International information
- First men's Test: 25–27 May 2007: Bangladesh v India
- Last men's Test: 08-12 May 2026: Bangladesh v Pakistan
- First men's ODI: 8 December 2006: Bangladesh v Zimbabwe
- Last men's ODI: 14 June 2026: Bangladesh v Australia
- First men's T20I: 11 October 2011: Bangladesh v West Indies
- Last men's T20I: 2 May 2026: Bangladesh v New Zealand
- First women's ODI: 17 February 2009: Pakistan v Sri Lanka
- Last women's ODI: 02 December 2024: Bangladesh v Ireland
- First women's T20I: 11 September 2012: Bangladesh v South Africa
- Last women's T20I: 4 April 2024: Bangladesh v Australia

= Sher-e-Bangla National Cricket Stadium =

Cricket ground

The Sher-e-Bangla National Cricket Stadium (SBNCS; শের-ই-বাংলা জাতীয় ক্রিকেট স্টেডিয়াম), also called Mirpur Stadium, is an International cricket ground at Mirpur, Dhaka, the capital of Bangladesh.
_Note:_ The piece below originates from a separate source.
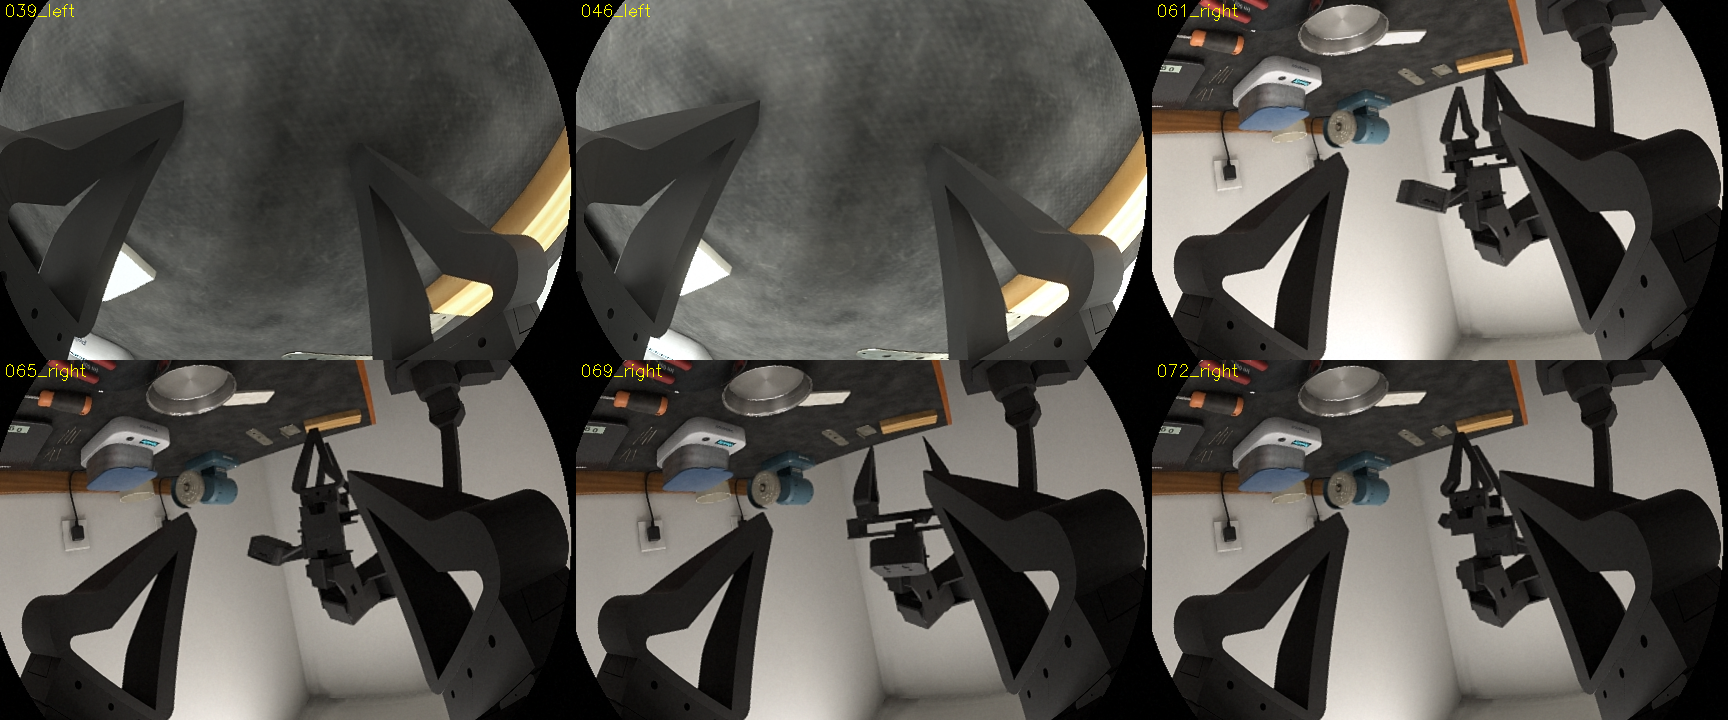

Located 10 kilometres from the city centre, the ground holds approximately 25,000 people and is named after the Bengali statesman A. K. Fazlul Huq, who was accorded the title Sher-e-Bangla ("Tiger of Bengal").

==History==
The ground was originally constructed for football in late 1988 and first hosted matches at the 1988–89 Asian Club Championship. The venue was taken over by the Bangladesh Cricket Board in 2004, replacing the Bangabandhu National Stadium as the home of both the men's and women's national teams. The stadium has field dimensions of 186 m × 136 m.

The first international cricket match at the redeveloped ground was held in December 2006, and the stadium has since hosted matches of the 2011 World Cup, 2012 and 2014 Asia Cup, 2016 Asia Cup along with the majority of Bangladesh Premier League (BPL) matches. The finals of the 2014 ICC World Twenty20 and Women's World Twenty20 were hosted at the stadium. The stadium hosted its first International T20 on 11 October 2011, Bangladesh vs West Indies.

On 17 January 2018, during the 2017–18 Bangladesh Tri-Nation Series, it became the sixth and fastest venue to host 100 ODIs.

For the 2019–20 Bangabandhu BPL Final, 27,725 people gathered at this venue, the highest crowd attendance and beyond its official capacity.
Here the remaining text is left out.